Notwithstanding these provisions, and much like the regular conditions under the FMLA, § 826.90 of the new temporary rule says that an employer may require employees to follow reasonable notice procedures for which an employee takes paid sick leave for any reason other than caring for a son or daughter whose school or place of care is closed for reasons related to COVID-19. In that case, if the leave is foreseeable, the employee should provide the employer with notice of the need for leave as soon as practicable. DOL also advises that if an employee fails to give proper notice, the employer should “give him or her notice of the failure and an opportunity to provide the required documentation prior to denying the request for leave.”
Under the new § 826.100, employees are required to provide employers with documentation containing the following information prior to taking paid sick leave or expanded FMLA leave: (1) the employee’s name; (2) the date(s) for which leave is requested; (3) the qualifying reason for the leave; and (4) an oral or written statement that the employee is unable to work because of the qualified reason for leave. If an employee is subject to a government-issued quarantine or isolation order, he or she must also provide the employer with the name of the government agency that issued the order.
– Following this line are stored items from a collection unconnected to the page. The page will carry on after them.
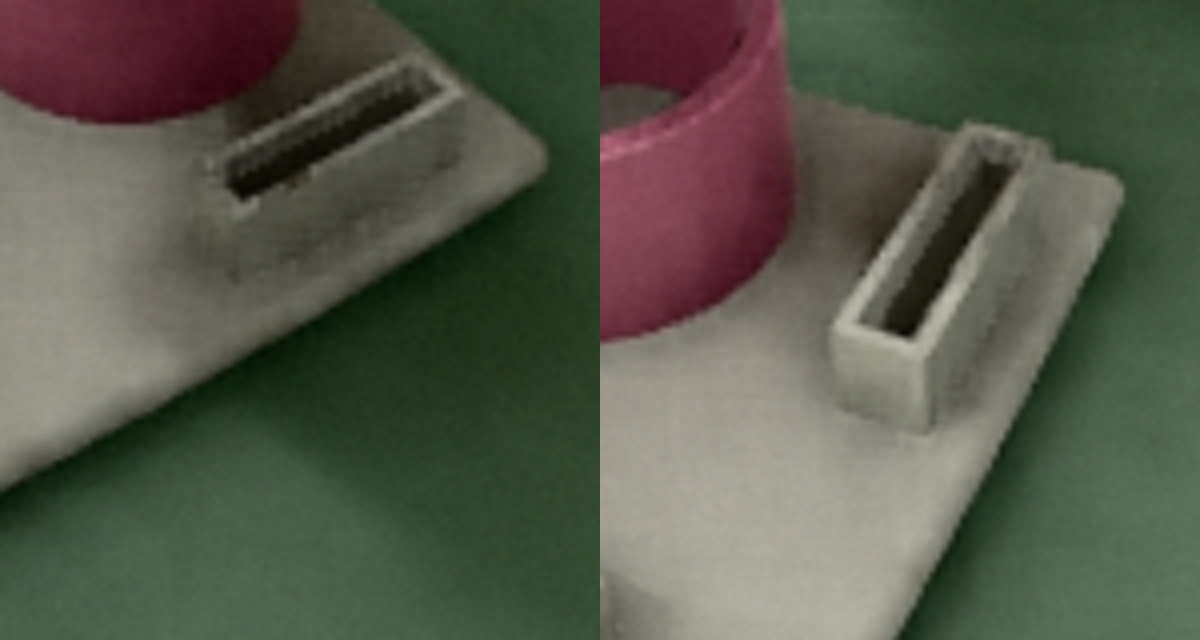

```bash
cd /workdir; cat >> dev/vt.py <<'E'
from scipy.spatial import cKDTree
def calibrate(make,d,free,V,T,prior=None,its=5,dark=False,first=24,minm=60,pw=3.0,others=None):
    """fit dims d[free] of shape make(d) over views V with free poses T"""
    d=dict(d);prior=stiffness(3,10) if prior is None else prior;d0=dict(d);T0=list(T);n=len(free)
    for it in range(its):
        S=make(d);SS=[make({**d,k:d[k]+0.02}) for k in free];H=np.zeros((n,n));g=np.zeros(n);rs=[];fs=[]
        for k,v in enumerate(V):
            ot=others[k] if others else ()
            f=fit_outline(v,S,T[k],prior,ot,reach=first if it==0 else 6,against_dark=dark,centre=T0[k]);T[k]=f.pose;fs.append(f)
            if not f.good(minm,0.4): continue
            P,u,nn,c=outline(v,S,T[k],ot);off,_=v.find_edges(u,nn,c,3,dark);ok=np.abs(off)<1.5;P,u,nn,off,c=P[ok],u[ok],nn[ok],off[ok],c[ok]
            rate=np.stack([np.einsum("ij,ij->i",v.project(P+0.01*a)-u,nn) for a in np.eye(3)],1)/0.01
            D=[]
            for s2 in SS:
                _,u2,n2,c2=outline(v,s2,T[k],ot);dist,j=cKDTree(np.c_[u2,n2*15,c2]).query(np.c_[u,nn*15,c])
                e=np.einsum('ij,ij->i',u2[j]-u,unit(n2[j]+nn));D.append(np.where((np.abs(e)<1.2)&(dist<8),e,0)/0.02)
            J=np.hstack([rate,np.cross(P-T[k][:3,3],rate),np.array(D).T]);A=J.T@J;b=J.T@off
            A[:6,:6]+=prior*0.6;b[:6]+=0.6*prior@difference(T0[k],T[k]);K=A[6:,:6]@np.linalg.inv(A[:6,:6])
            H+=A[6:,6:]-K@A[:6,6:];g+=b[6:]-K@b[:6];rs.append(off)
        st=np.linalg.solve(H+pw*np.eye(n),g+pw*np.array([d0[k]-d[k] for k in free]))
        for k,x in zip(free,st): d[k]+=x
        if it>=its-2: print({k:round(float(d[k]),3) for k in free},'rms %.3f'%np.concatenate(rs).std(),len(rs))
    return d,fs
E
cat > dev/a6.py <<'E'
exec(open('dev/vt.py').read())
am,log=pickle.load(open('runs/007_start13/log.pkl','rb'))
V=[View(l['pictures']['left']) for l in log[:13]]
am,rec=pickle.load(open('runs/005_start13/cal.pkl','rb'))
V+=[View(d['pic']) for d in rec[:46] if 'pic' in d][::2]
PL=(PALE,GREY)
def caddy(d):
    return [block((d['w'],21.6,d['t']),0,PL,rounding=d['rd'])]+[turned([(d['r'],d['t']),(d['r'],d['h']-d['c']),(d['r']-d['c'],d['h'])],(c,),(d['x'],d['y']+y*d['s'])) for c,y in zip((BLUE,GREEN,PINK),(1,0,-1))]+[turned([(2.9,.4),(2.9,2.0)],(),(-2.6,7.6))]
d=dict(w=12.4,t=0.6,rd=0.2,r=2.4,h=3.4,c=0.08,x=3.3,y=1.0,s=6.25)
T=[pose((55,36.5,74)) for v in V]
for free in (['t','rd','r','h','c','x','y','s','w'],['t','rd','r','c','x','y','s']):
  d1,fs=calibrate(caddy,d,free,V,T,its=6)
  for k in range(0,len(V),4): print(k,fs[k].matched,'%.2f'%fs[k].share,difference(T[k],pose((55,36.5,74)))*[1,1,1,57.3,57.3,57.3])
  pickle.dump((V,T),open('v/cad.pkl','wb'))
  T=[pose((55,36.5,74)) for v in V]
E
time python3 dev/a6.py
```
So what happens when an employee takes leave and wants to return to work? The new § 826.130 promulgated under the temporary rule holds that, in general, an employee on return from paid sick leave or expanded FMLA leave has a right to be restored to the same or an equivalent position. That said, paragraph (b) sets forth a number of limitations to that general proposition; namely, that employees are not protected fom employment actions, such as layoffs, that would have affected the employee regardless of whether he or she took leave, or if denying job restoration is necessary to prevent substantial and grievous economic injury to the employer. And employers with fewer than twenty-five (25) eligible employes may deny job restoration to an eligible employee if (1) the employee took leave to care for his or her son or daughter whose school or place of care was closed; (2) the position held by the employee at the time leave was taken no longer exists due to economic conditions caused by the public-health emergency; (3) the employer makes reasonable efforts to restore the employee to a position equivalent to the position the employee held prior to taking leave; and (4) where the reasonable efforts to restore the employee to an equivalent position fail and the employer makes reasonable efforts to contact the employee during a one-year period if an equivalent position becomes available.
Finally, §§ 826.150 and 826.151 of the new temporary rule reinforce various prohibited acts, such as discharging, disciplining, or discriminating against an employee because the employee took paid sick leave or expanded FMLA leave, or filed a complaint or instituted a proceeding related to the new laws governing paid sick leave or expanded FMLA leave. Employers who engage in such acts will be subject to enforcement actions under the Fair Labor Standards Act, in the event of paid sick leave, or the FMLA, in the event of expanded FMLA leave.
To be sure, this massive new rule provides major guidance to employers and employees who are still trying to wrap their hands around the flurry of new laws passed by Congress in recent days due to COVID-19. But there is a ton of information contained within this document alone, and more will be written about it in the coming days. To the extent they can, employers should tread lightly through these new rules, and should consult with an attorney about how to best navigate this unprecedented experience and prevent a possible infraction of the law on top of an already-difficult economic situation.